Thursday, 3 May 2012

Complexity: It had better be worth it!


A response to the StackExchange question: What is the Optimal Organizational Structure for IT?

Conway's Law states:

"..organizations which design systems ... are constrained to produce designs which are copies of the communication structures of these organizations"

The corollary of this is that the best organizational structure is the same as the best software architecture.
Not knowing the specifics of your business, I am basing the following on some sweeping generalizations:

Experience indicates that software development is both expensive and risky; and that this risk and expense can only (even with strenuous effort) be reduced to a very limited extent.

Since cost & the level of risk is (approximately) fixed, you need to increase returns to achieve an acceptable reward:risk ratio.

The first obvious consequence of this is that organisations should focus on projects with a big pay-off. This is not always achievable, as the opportunities might not exist in the marketplace. The second obvious consequence of this is that development costs should be amortized as much as possible. For example, by spreading development costs over multiple product lines & projects. (I.e. code reuse).

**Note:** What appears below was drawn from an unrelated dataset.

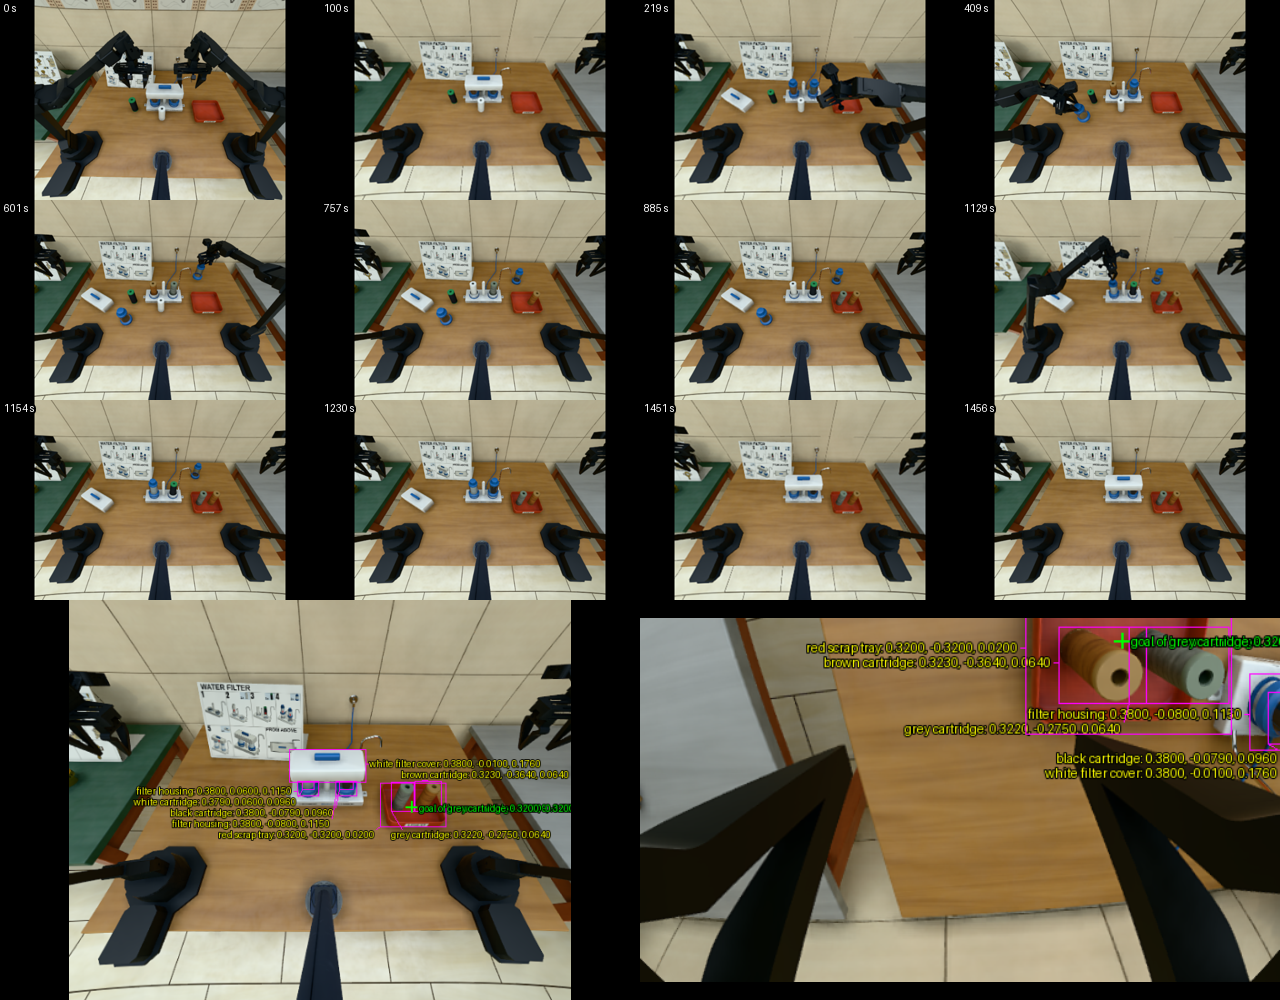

So, back to Conway's law: What organizational structure maximises code reuse? The obvious answer would be to align organizational units around libraries & APIs, with each developer responsible for one or more libraries AND one or more products. How libraries get re-used is then no longer a purely technical decision, but an important business decision also. It should be a management function to ensure that development costs are amortized effectively to maximise return per unit development effort.

Each developer then has responsibility for the development, testing & in-service performance of the features supplied/supported by his library.